Вместе с мамой Кира поехал на вокзал встречать бабушку. Всё было, как многое, очень многое в жизни малыша, — в первый раз: тревожный, беспокойный шум вокзала, множество людей, ощущение некоторой опасности, — оно шло даже от матери. Она крепко держала малыша за руку, до боли крепко.
— Смотри не потеряйся, — говорила она и дергала его за руку.
Кира терпит. Он чересчур занят, чтобы обратить внимание на боль. Надо всё увидеть, во всем разобраться. Вот перрон. Внизу, по обе стороны платформы, — сверкающие рельсы, уходящие далеко-далеко, так далеко, что малышу и не видно, где они кончаются. Не видно это и взрослым. Бегут и бегут вдаль сверкающие рельсы.
— Нельзя подходить к краю, — говорила мать Кире. — Ах, что за ребенок!
И тут же начинала его прихорашивать, чтобы он понравился бабушке. Для того чтобы поправить на малыше шарфик, мать отпускала его руку. Тогда малыш потихоньку подвигался к краю, где сверкали уходящие вдаль рельсы. Ведь интересно!
Вдруг кто-то сказал:
— Идет!
Затем еще кто-то сказал:
— Вот уже виден паровоз.
Действительно, показался паровоз, — надвигалось что-то очень громкое. Оно было громче всего того, что успел услышать за свою короткую жизнь малыш. Паровоз был весь черный. С высокой черной трубой. Он был окутан белым паром. Он грохотал и шипел. Всё-таки это было страшно. И Кира уже сам крепко-крепко сжал руку матери и тянул ее подальше от платформы, от паровоза. А мать стала его успокаивать, говоря, что паровоз добрый, что не надо бояться паровоза, — он привез бабушку, он скоро отвезет всех — маму, бабушку, Киру — в деревню, а потом в Москву.
Больше всех этих успокоительных заверений на малыша подействовало то, что паровоз остановился и сразу же перестал быть громким, что из паровоза по лесенке спустился человек и стал вытирать его черные бока, тереть и тереть, а паровоз стоял тихо, смирно, вел себя очень хорошо, прилично. А тут из первого вагона вышла бабушка, стала обнимать и целовать малыша. Затем все поехали в такси домой — Кира, бабушка, мама.
Вечером малыш, как обычно, пришел в гости к Ивану Яковлевичу и убедительно ему сказал:
— Не надо бояться паровоза. Он добрый. Он привез бабушку. Он повезет нас в деревню, в Москву. Паровоз — не горчичник. Он не щиплется.
Так паровоз — возможно, впервые — сравнили с горчичником, отдав предпочтение паровозу, потому что он — не щиплется. И мы, взрослые, поняли, что в познании мира ребенок часто идет своими путями, накапливая наблюдения, сравнивая, устанавливая сходства и различия.
И у нас, с легкой руки малыша, вошло в обиход в некоторых сложных случаях повторять:
— Не надо бояться паровоза.
ПРАВИЛЬНО
На улице, когда проходили малыши из детского сада, Кира останавливался и долго смотрел им вслед. Он говорил:
— Дети…
В этом слове — и восхищение и тоска. Тоска по обществу равных.

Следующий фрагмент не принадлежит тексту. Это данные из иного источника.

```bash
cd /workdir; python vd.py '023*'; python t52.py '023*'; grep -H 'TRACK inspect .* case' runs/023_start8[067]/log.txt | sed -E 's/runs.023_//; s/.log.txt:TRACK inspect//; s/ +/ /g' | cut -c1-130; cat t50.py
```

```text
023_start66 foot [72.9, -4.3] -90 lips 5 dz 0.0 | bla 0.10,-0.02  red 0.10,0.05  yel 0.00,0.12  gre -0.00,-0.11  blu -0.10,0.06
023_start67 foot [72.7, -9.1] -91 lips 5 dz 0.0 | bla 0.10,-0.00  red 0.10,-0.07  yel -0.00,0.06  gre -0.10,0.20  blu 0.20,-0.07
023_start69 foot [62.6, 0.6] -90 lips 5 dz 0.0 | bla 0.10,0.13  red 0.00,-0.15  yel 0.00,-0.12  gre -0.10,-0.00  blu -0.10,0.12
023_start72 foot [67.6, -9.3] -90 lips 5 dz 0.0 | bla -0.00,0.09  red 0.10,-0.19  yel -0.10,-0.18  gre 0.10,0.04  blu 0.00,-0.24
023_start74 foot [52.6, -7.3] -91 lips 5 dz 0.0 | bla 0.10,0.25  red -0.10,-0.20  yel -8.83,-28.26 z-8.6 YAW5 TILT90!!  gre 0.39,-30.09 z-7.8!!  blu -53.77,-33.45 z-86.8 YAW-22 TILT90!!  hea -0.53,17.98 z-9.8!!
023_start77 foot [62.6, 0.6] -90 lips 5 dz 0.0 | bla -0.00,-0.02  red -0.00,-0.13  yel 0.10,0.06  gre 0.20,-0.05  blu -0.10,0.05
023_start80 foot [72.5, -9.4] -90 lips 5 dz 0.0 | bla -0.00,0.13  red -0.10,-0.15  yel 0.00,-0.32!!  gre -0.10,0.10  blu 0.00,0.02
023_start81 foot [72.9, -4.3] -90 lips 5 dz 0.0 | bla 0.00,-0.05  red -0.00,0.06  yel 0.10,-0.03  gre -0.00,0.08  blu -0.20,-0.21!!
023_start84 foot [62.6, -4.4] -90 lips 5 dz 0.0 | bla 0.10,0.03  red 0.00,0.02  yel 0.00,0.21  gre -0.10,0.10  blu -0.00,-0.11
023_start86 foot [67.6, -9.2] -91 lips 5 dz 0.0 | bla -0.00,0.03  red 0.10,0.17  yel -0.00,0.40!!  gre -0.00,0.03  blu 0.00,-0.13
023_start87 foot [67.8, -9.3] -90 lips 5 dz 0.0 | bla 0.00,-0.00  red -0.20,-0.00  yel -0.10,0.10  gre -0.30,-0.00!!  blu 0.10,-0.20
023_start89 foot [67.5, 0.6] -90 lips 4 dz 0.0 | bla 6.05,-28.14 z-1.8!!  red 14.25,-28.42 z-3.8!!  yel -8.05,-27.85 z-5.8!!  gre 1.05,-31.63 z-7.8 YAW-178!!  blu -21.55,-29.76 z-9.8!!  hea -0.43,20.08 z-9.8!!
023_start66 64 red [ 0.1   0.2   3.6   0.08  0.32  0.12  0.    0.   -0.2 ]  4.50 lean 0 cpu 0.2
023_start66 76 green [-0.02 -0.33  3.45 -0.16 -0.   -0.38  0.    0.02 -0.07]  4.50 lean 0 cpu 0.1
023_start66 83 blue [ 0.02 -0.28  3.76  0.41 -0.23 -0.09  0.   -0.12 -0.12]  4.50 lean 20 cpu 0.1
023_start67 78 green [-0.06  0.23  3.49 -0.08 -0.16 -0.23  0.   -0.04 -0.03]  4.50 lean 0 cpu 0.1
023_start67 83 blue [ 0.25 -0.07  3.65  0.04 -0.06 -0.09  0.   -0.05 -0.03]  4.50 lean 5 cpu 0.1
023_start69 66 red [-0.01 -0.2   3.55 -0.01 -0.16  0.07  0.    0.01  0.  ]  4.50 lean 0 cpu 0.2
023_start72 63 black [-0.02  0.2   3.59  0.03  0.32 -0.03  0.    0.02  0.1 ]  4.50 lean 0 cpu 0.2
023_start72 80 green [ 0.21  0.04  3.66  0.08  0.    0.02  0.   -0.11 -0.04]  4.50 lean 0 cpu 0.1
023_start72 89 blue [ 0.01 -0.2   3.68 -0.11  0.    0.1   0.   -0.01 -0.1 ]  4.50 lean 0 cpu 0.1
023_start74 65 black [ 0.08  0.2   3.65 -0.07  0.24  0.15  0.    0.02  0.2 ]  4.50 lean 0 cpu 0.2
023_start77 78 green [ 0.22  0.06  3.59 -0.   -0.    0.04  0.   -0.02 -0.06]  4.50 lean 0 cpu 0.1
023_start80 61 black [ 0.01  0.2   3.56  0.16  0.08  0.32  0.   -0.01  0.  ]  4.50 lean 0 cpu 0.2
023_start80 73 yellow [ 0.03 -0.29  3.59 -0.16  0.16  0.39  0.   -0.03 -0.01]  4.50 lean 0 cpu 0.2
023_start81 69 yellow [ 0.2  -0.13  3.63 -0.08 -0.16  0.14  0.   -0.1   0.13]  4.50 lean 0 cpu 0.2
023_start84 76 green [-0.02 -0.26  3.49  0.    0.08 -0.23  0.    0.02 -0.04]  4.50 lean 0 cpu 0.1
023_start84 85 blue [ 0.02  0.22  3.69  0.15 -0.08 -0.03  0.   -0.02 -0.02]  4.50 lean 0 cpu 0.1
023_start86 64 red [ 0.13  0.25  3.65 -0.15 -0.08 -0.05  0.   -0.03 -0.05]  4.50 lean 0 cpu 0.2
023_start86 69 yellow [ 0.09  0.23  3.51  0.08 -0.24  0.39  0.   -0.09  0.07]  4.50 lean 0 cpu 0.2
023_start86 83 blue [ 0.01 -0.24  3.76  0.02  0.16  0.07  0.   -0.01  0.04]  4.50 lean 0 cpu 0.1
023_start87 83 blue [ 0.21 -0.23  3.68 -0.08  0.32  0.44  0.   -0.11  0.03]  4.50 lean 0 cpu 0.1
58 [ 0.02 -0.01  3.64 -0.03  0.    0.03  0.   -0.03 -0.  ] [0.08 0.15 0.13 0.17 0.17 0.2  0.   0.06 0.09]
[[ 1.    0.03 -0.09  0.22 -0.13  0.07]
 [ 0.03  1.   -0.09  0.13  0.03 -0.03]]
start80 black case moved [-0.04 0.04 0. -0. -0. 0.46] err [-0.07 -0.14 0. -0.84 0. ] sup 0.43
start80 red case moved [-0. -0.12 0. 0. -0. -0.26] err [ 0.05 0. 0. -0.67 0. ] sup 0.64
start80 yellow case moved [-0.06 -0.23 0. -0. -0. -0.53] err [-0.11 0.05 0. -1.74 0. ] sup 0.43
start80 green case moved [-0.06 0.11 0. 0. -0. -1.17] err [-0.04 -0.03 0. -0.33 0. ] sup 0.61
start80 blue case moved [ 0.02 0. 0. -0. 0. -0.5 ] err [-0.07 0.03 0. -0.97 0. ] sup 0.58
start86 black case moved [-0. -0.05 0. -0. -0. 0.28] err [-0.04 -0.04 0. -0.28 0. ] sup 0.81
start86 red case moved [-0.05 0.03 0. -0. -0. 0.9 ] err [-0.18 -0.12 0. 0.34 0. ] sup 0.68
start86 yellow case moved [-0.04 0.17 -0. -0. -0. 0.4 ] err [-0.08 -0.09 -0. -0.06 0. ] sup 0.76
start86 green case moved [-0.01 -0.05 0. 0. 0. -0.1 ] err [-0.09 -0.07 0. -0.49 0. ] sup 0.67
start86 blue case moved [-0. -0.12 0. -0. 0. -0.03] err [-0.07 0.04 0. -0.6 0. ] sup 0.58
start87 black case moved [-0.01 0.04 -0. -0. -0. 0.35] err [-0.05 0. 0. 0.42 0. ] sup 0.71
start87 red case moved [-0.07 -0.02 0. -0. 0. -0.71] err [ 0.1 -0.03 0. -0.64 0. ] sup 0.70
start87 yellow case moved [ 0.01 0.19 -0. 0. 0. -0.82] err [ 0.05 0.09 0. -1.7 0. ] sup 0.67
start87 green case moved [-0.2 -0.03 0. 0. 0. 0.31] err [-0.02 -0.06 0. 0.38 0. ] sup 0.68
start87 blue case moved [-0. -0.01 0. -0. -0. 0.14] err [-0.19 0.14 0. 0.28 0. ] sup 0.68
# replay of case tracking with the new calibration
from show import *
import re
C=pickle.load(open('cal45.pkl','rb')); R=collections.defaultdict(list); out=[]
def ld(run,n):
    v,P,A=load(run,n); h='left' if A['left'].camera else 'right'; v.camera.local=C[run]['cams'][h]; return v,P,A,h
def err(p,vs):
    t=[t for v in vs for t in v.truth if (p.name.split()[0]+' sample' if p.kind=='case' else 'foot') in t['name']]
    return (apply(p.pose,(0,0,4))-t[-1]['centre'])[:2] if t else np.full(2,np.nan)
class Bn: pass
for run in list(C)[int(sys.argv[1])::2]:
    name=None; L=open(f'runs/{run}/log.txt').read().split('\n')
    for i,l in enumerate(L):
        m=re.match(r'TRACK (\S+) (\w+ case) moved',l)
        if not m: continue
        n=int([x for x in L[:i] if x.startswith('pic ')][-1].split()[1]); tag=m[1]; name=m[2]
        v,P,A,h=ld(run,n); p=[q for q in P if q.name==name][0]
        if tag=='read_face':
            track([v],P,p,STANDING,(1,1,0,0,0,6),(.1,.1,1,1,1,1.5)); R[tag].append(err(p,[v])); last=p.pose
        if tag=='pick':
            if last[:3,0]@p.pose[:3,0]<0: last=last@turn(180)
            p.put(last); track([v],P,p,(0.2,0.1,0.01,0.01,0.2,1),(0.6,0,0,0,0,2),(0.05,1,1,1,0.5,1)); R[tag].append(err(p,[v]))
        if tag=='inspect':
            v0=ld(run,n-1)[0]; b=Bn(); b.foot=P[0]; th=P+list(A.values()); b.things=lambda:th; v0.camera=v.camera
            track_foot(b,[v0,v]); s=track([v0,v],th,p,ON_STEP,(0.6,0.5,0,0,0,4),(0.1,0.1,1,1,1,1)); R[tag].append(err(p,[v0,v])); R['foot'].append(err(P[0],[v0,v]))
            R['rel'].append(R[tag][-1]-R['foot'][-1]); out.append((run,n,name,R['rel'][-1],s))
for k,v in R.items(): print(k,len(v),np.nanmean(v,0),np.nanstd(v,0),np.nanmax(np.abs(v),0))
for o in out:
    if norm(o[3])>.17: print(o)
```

Наконец Киру решили отдать в детский сад.
Несколько дней он говорил только о справках.
— Нужны справки, — твердил малыш.
И вот все справки собраны. Всё в порядке.
Мать боялась, что малыш не захочет остаться в детском садике, побежит за ней, когда она будет уходить. Но он словно сразу же забыл о матери, — побежал к другим детям, стал в круг, взялся с другими детьми за ручки. Как их ему не хватало — других детей! Мать ушла — он даже не посмотрел в ее сторону. Новый дом, в который он попал, захватил его полностью. Что за дом! Новые люди — дети, воспитательницы, нянечки, — как их много. И все они с ним, малышом, как-то связаны, и он это чувствует. Вот вешалка с нарисованными на ней яблоками, вишнями, грушами, ведерцами, — так дети узнают свою собственную вешалку, свой крючок. По нарисованному яблоку или по вишне. Вот комната, где много разных игрушек. Все садятся в одно и то же время за маленькие столики на маленькие стулья. Идут вместе на прогулку. В одно время ложатся в маленькие кровати. Хорошо!
И вот первые нарушения дисциплины, такие сладкие, радостные нарушения обязательного.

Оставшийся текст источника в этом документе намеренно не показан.